Those words mark a major turning point in the American space program. It was one of Kennedy's first public challenges to the nation, that America send a man to the moon before the close of the 1960s.
Kennedy sounds assured in the speech. But that confidence belies serious reservations the president had about the American space program, even as he was trying to sell the nation on the most ambitious scientific mission ventured to date.
In a 1963 White House recording, released Wednesday by the John F. Kennedy library, Kennedy questions what became the basic tenets of NASA's success.
"Do you think landing a man on the moon is a good idea?" Kennedy asks then-NASA administrator James Webb.
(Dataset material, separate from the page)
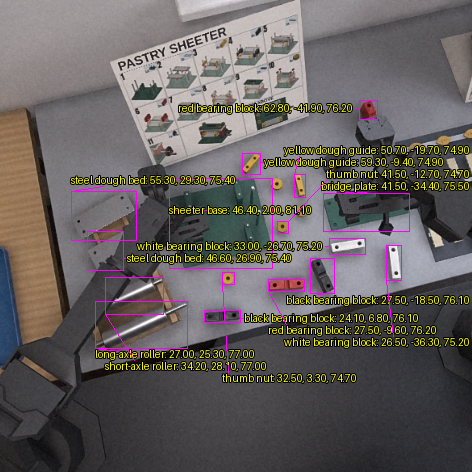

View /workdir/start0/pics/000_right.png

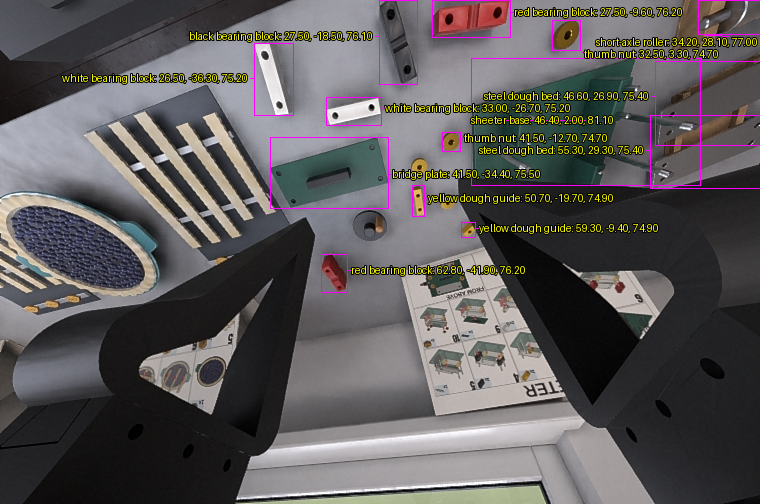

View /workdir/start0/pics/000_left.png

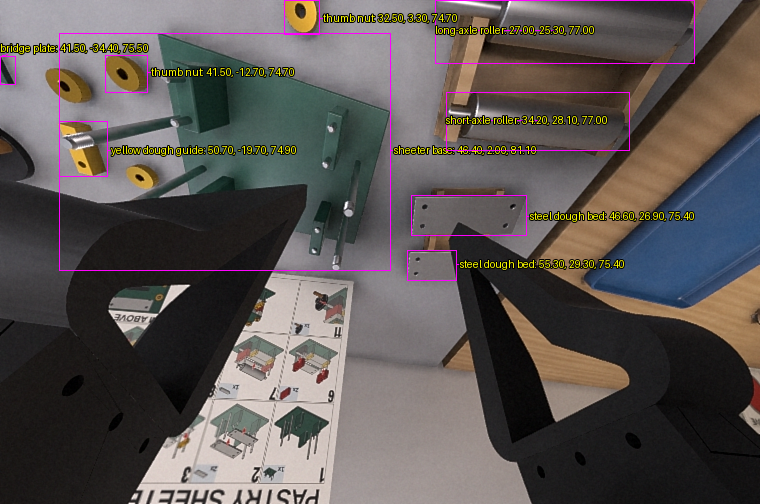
Kennedy seemed to be seeking affirmation, even support, for what he was asking the nation to undertake. And he had obviously recognized the answer's political implications.
In the recording, Kenneday asks Webb, "If I get re-elected, I’m not — we’re not — going to the moon in my — in our — period are we?"
"No," Webb replies. "But I will tell you what will be accomplished while you're president, and it will be one of the most important things that's been done in this nation: a basic need to use technology for total national power."
Total national power, Kennedy notes, in the midst of the Cold War.
"But it seems to me what we’ve got to try and do," Kennedy says, "we’ve got to wrap around in this country a military use for what we’re doing and spending in space. If we don’t, it does look like a stunt and too much money."
Kennedy asks Webb whether the mission can be done cheaper. Webb again tells him no, but goes on to reassure the president that America's future must include manned space exploration. Kennedy agrees.
"I think this can be an asset, this program," Kennedy said. "I think in time, it’s like a lot of things, this is mid- journey and therefore everybody says ‘What the hell are we making this trip for?’ But at the end of the thing they may be glad we made it."
Which of course, the United States was, when Neil Armstrong set foot on the moon, July 20, 1969.
This segment aired on May 25, 2011.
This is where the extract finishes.